The creature, nose-blind to its own scent, grinned when it caught scent of the woman inside. And that she slept alone in her widowhood.
Even in its grin the creature gave nothing of itself to its surroundings. Its teeth were as dark as the shadow it crouched in.
****
Marya Hodges didn't want to wake before dawn.
She definitely didn't want to wake to a smell that would have gagged a maggot. She ran to the bathroom, desperate to spit the taste of it into the toilet, then rinse from the faucet.
Even the faint rotten-eggs odor of the city's water through the old pipes, something Marya normally turned her nose up at every morning, even that she could tolerate better than whatever it was that had awakened her.
"Skunk, has to be," she told her face in the unlit bathroom mirror. Right outside the front door, she thought.
A snore, Ashley's, drifted from the middle room. Technically the master bedroom of the little rent-house.
Marya, just like she'd let Ashley have the top bunk their freshmen year in the dorms, had given over the master bedroom without argument. Just having a room to herself, that was heaven. And with their desks and computers the only living room furniture, she had plenty of room in the old kids' room for that business, anyway.
"If I'm up, I might as well get some work done," Marya muttered to herself over the coffee pot.
The one that helpfully told her the 5:30 am time the skunk's dead self had boosted her to. "Ugh." Even Marya, an inveterate early riser, hadn't had to beat the sunrise in years.
Not since high school band practice. Dorm rooms, the little house she and Ashley had somehow discovered just a couple blocks off campus, junior year and getting to even an early morning class meant she hadn't needed a daily alarm.
Not like the forty-five minute drive through the Arizona desert, from home to the only school in the county. Marya hadn't known how to take her mom's look, when she'd realized that Marya had taken the scholarship offer in Houston rather than go to school closer to home.
Where she could drive her younger brother and sisters to school.
Marya's musings vanished with the last burst of steam from the coffee pot, and the waft of the brew that came with it.
She poured a little condensed milk from the open can in the fridge, and then the coffee in on top. Stirred it to warm life. Sipped and considered whether she'd be better off tackling the Sophocles essay while yesterday's lecture still held itself fresh in her mind, or...
But there came the stench again, overwhelming the peace the sweetened coffee had brought her. "Shit." Marya parted the blinds over the kitchen sink.
The streetlight out front showed no roadkill. Just the live oaks of campus and old cracked and buckled sidewalks and the potholes that made her glad of the alleyway in the back, on the few occasions when Marya did have to use her barely-hanging-on, hand-me-down Accord.

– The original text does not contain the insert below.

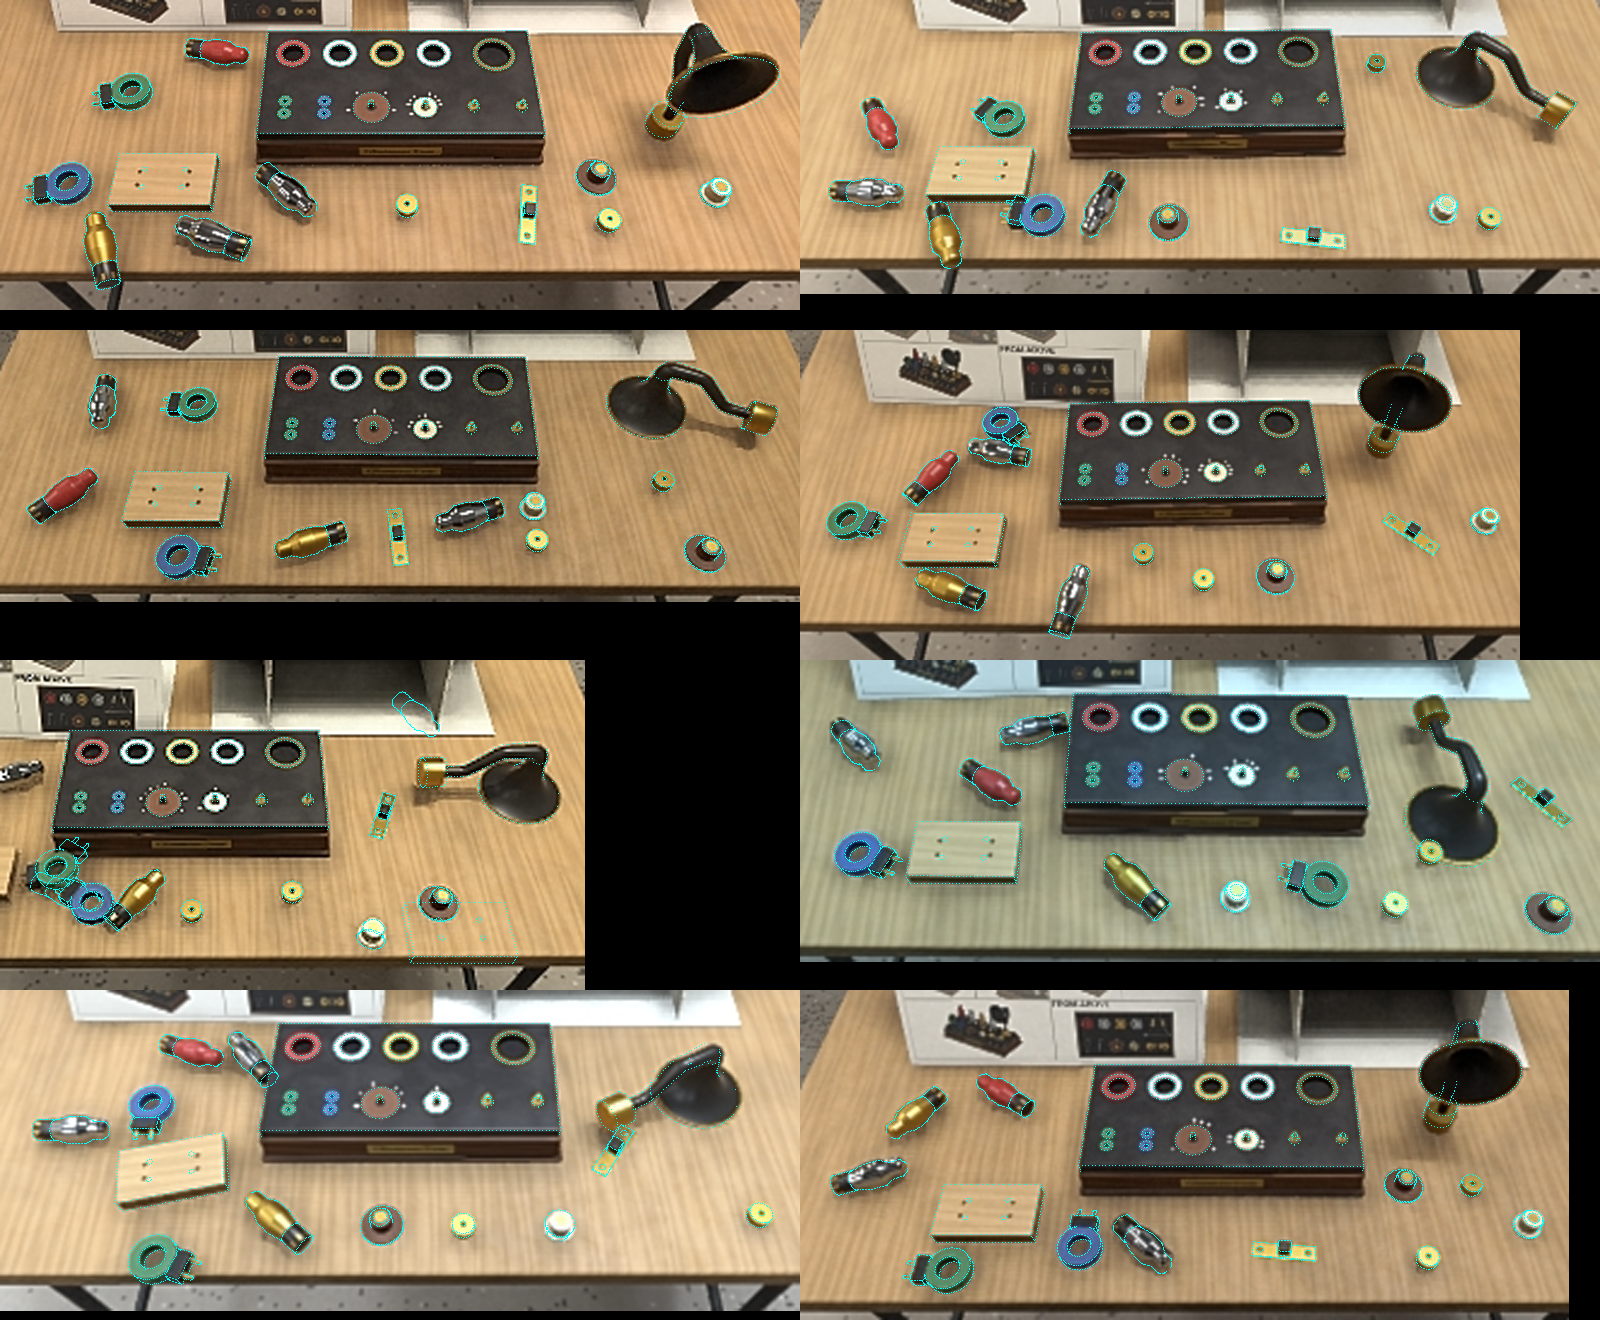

The empty street meant the dead skunk had to be in the back alley. So Marya girded herself for the endeavor by way of one more waft of the cooling coffee, before she set the mug on top of the microwave, no sense ruining that, and headed through the utility room to the back door.
She picked up her phone before she opened the door. The flashlight app was far more reliable than the back porch light. If she needed it, she'd turn on the garage light, but that was one of those sodium arc flood lamps that could call in the UFO's from Mars; Marya hated using it, as much for the noise as the fact that it lit the universe.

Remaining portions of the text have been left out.